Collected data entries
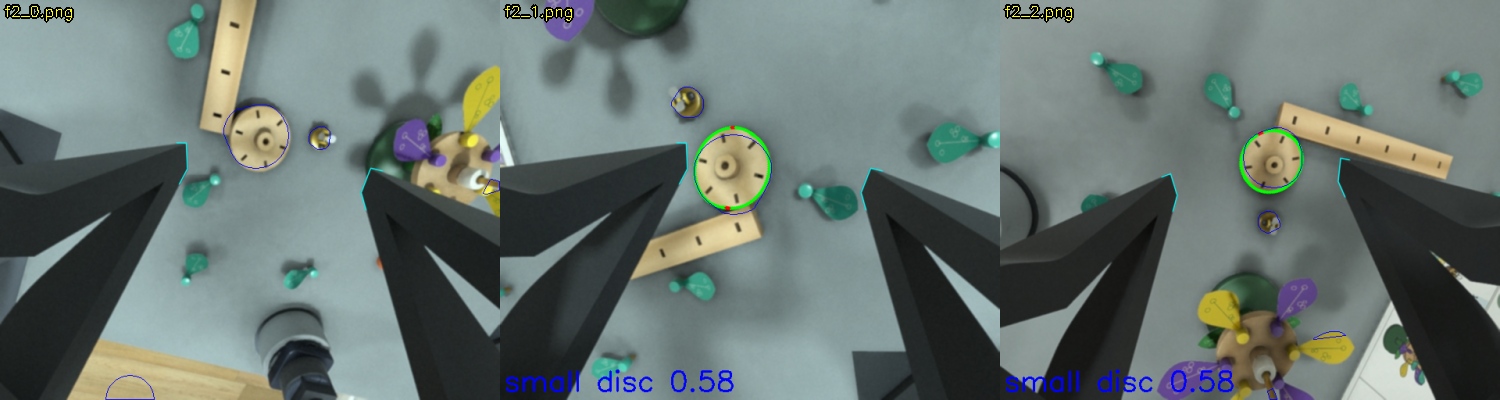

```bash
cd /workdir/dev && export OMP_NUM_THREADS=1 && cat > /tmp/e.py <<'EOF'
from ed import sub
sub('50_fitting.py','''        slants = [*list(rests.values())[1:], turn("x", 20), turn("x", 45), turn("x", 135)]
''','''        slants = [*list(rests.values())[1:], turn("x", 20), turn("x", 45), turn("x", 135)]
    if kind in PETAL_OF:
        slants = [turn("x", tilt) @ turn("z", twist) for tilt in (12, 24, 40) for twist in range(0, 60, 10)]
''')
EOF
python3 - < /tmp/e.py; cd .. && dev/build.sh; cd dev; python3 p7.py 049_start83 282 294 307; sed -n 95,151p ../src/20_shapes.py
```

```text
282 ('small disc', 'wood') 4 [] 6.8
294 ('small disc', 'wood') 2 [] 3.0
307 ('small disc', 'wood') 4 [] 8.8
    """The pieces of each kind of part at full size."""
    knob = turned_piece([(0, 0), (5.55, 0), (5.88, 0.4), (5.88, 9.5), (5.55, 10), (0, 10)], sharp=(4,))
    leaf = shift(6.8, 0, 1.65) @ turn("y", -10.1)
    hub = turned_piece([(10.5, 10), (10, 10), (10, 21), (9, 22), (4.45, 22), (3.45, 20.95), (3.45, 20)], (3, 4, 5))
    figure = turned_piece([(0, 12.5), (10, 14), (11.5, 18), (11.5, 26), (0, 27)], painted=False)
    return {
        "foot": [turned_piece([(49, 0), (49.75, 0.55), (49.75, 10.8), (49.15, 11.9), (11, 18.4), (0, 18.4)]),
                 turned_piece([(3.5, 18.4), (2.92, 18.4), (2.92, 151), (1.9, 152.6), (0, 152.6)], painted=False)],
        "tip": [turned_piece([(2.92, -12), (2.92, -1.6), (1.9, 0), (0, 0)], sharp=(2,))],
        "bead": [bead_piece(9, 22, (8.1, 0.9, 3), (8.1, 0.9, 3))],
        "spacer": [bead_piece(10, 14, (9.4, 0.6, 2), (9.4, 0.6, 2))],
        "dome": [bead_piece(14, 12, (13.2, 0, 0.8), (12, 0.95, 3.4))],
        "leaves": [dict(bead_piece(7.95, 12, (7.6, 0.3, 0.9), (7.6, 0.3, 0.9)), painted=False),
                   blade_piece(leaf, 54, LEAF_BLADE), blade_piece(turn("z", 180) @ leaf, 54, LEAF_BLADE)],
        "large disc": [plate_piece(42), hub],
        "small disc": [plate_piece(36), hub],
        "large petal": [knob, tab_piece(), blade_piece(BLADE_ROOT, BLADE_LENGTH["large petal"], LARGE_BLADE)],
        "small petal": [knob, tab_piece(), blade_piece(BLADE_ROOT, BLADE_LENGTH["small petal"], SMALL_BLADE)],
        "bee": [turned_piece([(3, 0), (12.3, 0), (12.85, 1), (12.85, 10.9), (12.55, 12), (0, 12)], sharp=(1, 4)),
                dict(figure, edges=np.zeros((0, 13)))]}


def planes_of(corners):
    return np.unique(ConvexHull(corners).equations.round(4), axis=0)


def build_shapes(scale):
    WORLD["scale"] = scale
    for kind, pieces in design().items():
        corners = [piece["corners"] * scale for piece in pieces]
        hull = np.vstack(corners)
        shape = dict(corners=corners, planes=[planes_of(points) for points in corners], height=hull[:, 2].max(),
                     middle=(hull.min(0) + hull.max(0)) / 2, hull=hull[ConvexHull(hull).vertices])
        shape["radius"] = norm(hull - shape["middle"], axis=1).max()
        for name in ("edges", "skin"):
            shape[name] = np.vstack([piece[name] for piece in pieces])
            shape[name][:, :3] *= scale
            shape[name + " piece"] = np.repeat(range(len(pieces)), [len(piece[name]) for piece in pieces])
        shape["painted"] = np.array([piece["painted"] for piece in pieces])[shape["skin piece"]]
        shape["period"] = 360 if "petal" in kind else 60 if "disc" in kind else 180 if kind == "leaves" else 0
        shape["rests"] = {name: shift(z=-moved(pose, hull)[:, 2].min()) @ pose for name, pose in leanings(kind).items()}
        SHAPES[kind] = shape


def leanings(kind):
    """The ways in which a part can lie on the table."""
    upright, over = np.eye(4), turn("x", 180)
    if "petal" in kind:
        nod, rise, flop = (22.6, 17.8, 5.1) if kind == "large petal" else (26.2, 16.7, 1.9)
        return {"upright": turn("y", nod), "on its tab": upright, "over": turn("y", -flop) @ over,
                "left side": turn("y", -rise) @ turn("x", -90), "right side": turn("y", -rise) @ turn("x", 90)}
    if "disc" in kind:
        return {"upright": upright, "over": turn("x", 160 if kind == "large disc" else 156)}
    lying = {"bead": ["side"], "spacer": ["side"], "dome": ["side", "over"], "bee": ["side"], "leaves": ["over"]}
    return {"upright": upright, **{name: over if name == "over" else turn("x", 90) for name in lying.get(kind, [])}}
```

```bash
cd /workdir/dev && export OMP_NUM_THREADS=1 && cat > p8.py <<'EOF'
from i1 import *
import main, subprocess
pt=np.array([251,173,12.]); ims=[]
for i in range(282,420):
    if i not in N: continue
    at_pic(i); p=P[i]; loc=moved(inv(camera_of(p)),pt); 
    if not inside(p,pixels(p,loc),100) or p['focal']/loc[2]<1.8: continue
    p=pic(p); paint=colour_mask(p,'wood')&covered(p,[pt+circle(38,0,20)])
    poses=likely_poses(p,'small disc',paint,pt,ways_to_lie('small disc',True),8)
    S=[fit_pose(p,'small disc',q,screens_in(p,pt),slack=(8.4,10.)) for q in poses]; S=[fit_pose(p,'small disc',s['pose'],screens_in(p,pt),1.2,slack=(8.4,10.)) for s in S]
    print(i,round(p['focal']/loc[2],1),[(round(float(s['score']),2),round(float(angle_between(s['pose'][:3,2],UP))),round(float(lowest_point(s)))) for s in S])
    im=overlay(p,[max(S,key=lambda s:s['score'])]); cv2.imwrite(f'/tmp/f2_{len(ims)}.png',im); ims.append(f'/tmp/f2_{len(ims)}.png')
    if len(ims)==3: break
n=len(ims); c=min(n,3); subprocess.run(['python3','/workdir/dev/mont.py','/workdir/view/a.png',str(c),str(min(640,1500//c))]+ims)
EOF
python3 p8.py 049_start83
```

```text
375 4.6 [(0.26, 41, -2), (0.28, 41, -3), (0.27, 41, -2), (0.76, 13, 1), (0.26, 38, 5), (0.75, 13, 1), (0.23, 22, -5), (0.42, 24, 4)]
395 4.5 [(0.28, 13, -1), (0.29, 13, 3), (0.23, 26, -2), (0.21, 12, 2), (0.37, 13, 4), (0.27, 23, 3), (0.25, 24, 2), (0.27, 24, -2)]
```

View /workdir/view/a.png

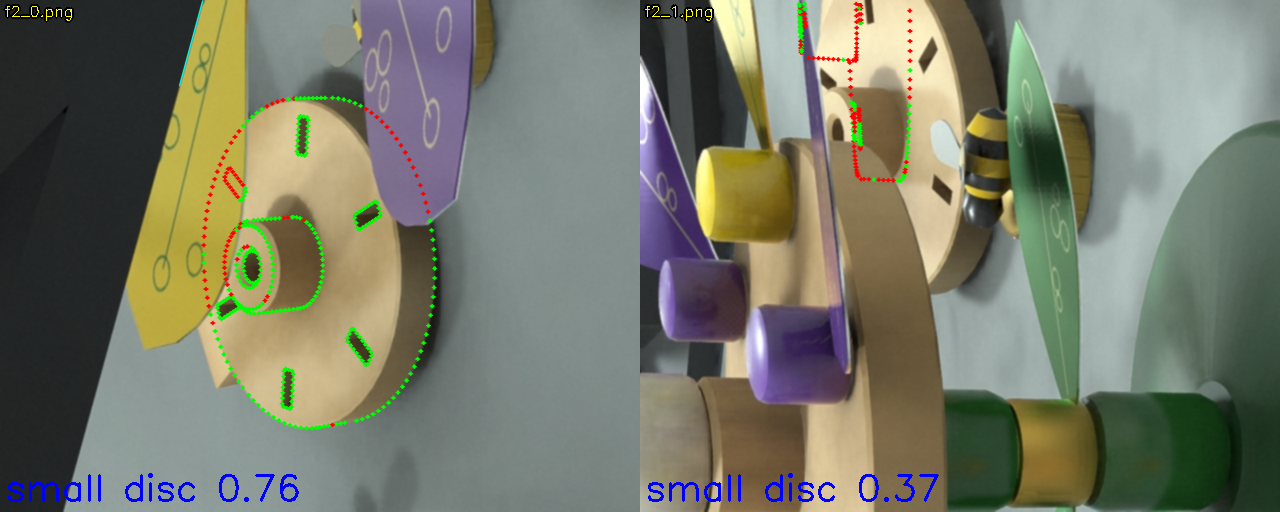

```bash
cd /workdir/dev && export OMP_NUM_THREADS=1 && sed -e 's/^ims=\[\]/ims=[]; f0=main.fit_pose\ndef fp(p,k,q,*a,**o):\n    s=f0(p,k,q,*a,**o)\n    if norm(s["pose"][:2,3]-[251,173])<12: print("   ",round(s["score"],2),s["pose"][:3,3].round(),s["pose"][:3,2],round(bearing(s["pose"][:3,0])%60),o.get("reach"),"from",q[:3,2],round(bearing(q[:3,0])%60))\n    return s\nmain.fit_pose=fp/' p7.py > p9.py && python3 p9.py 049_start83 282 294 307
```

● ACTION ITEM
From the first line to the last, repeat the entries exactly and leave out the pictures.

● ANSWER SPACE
```bash
cd /workdir/dev && export OMP_NUM_THREADS=1 && cat > /tmp/e.py <<'EOF'
from ed import sub
sub('50_fitting.py','''        slants = [*list(rests.values())[1:], turn("x", 20), turn("x", 45), turn("x", 135)]
''','''        slants = [*list(rests.values())[1:], turn("x", 20), turn("x", 45), turn("x", 135)]
    if kind in PETAL_OF:
        slants = [turn("x", tilt) @ turn("z", twist) for tilt in (12, 24, 40) for twist in range(0, 60, 10)]
''')
EOF
python3 - < /tmp/e.py; cd .. && dev/build.sh; cd dev; python3 p7.py 049_start83 282 294 307; sed -n 95,151p ../src/20_shapes.py
```

```text
282 ('small disc', 'wood') 4 [] 6.8
294 ('small disc', 'wood') 2 [] 3.0
307 ('small disc', 'wood') 4 [] 8.8
    """The pieces of each kind of part at full size."""
    knob = turned_piece([(0, 0), (5.55, 0), (5.88, 0.4), (5.88, 9.5), (5.55, 10), (0, 10)], sharp=(4,))
    leaf = shift(6.8, 0, 1.65) @ turn("y", -10.1)
    hub = turned_piece([(10.5, 10), (10, 10), (10, 21), (9, 22), (4.45, 22), (3.45, 20.95), (3.45, 20)], (3, 4, 5))
    figure = turned_piece([(0, 12.5), (10, 14), (11.5, 18), (11.5, 26), (0, 27)], painted=False)
    return {
        "foot": [turned_piece([(49, 0), (49.75, 0.55), (49.75, 10.8), (49.15, 11.9), (11, 18.4), (0, 18.4)]),
                 turned_piece([(3.5, 18.4), (2.92, 18.4), (2.92, 151), (1.9, 152.6), (0, 152.6)], painted=False)],
        "tip": [turned_piece([(2.92, -12), (2.92, -1.6), (1.9, 0), (0, 0)], sharp=(2,))],
        "bead": [bead_piece(9, 22, (8.1, 0.9, 3), (8.1, 0.9, 3))],
        "spacer": [bead_piece(10, 14, (9.4, 0.6, 2), (9.4, 0.6, 2))],
        "dome": [bead_piece(14, 12, (13.2, 0, 0.8), (12, 0.95, 3.4))],
        "leaves": [dict(bead_piece(7.95, 12, (7.6, 0.3, 0.9), (7.6, 0.3, 0.9)), painted=False),
                   blade_piece(leaf, 54, LEAF_BLADE), blade_piece(turn("z", 180) @ leaf, 54, LEAF_BLADE)],
        "large disc": [plate_piece(42), hub],
        "small disc": [plate_piece(36), hub],
        "large petal": [knob, tab_piece(), blade_piece(BLADE_ROOT, BLADE_LENGTH["large petal"], LARGE_BLADE)],
        "small petal": [knob, tab_piece(), blade_piece(BLADE_ROOT, BLADE_LENGTH["small petal"], SMALL_BLADE)],
        "bee": [turned_piece([(3, 0), (12.3, 0), (12.85, 1), (12.85, 10.9), (12.55, 12), (0, 12)], sharp=(1, 4)),
                dict(figure, edges=np.zeros((0, 13)))]}


def planes_of(corners):
    return np.unique(ConvexHull(corners).equations.round(4), axis=0)


def build_shapes(scale):
    WORLD["scale"] = scale
    for kind, pieces in design().items():
        corners = [piece["corners"] * scale for piece in pieces]
        hull = np.vstack(corners)
        shape = dict(corners=corners, planes=[planes_of(points) for points in corners], height=hull[:, 2].max(),
                     middle=(hull.min(0) + hull.max(0)) / 2, hull=hull[ConvexHull(hull).vertices])
        shape["radius"] = norm(hull - shape["middle"], axis=1).max()
        for name in ("edges", "skin"):
            shape[name] = np.vstack([piece[name] for piece in pieces])
            shape[name][:, :3] *= scale
            shape[name + " piece"] = np.repeat(range(len(pieces)), [len(piece[name]) for piece in pieces])
        shape["painted"] = np.array([piece["painted"] for piece in pieces])[shape["skin piece"]]
        shape["period"] = 360 if "petal" in kind else 60 if "disc" in kind else 180 if kind == "leaves" else 0
        shape["rests"] = {name: shift(z=-moved(pose, hull)[:, 2].min()) @ pose for name, pose in leanings(kind).items()}
        SHAPES[kind] = shape


def leanings(kind):
    """The ways in which a part can lie on the table."""
    upright, over = np.eye(4), turn("x", 180)
    if "petal" in kind:
        nod, rise, flop = (22.6, 17.8, 5.1) if kind == "large petal" else (26.2, 16.7, 1.9)
        return {"upright": turn("y", nod), "on its tab": upright, "over": turn("y", -flop) @ over,
                "left side": turn("y", -rise) @ turn("x", -90), "right side": turn("y", -rise) @ turn("x", 90)}
    if "disc" in kind:
        return {"upright": upright, "over": turn("x", 160 if kind == "large disc" else 156)}
    lying = {"bead": ["side"], "spacer": ["side"], "dome": ["side", "over"], "bee": ["side"], "leaves": ["over"]}
    return {"upright": upright, **{name: over if name == "over" else turn("x", 90) for name in lying.get(kind, [])}}
```

```bash
cd /workdir/dev && export OMP_NUM_THREADS=1 && cat > p8.py <<'EOF'
from i1 import *
import main, subprocess
pt=np.array([251,173,12.]); ims=[]
for i in range(282,420):
    if i not in N: continue
    at_pic(i); p=P[i]; loc=moved(inv(camera_of(p)),pt); 
    if not inside(p,pixels(p,loc),100) or p['focal']/loc[2]<1.8: continue
    p=pic(p); paint=colour_mask(p,'wood')&covered(p,[pt+circle(38,0,20)])
    poses=likely_poses(p,'small disc',paint,pt,ways_to_lie('small disc',True),8)
    S=[fit_pose(p,'small disc',q,screens_in(p,pt),slack=(8.4,10.)) for q in poses]; S=[fit_pose(p,'small disc',s['pose'],screens_in(p,pt),1.2,slack=(8.4,10.)) for s in S]
    print(i,round(p['focal']/loc[2],1),[(round(float(s['score']),2),round(float(angle_between(s['pose'][:3,2],UP))),round(float(lowest_point(s)))) for s in S])
    im=overlay(p,[max(S,key=lambda s:s['score'])]); cv2.imwrite(f'/tmp/f2_{len(ims)}.png',im); ims.append(f'/tmp/f2_{len(ims)}.png')
    if len(ims)==3: break
n=len(ims); c=min(n,3); subprocess.run(['python3','/workdir/dev/mont.py','/workdir/view/a.png',str(c),str(min(640,1500//c))]+ims)
EOF
python3 p8.py 049_start83
```

```text
375 4.6 [(0.26, 41, -2), (0.28, 41, -3), (0.27, 41, -2), (0.76, 13, 1), (0.26, 38, 5), (0.75, 13, 1), (0.23, 22, -5), (0.42, 24, 4)]
395 4.5 [(0.28, 13, -1), (0.29, 13, 3), (0.23, 26, -2), (0.21, 12, 2), (0.37, 13, 4), (0.27, 23, 3), (0.25, 24, 2), (0.27, 24, -2)]
```

View /workdir/view/a.png


```bash
cd /workdir/dev && export OMP_NUM_THREADS=1 && sed -e 's/^ims=\[\]/ims=[]; f0=main.fit_pose\ndef fp(p,k,q,*a,**o):\n    s=f0(p,k,q,*a,**o)\n    if norm(s["pose"][:2,3]-[251,173])<12: print("   ",round(s["score"],2),s["pose"][:3,3].round(),s["pose"][:3,2],round(bearing(s["pose"][:3,0])%60),o.get("reach"),"from",q[:3,2],round(bearing(q[:3,0])%60))\n    return s\nmain.fit_pose=fp/' p7.py > p9.py && python3 p9.py 049_start83 282 294 307
```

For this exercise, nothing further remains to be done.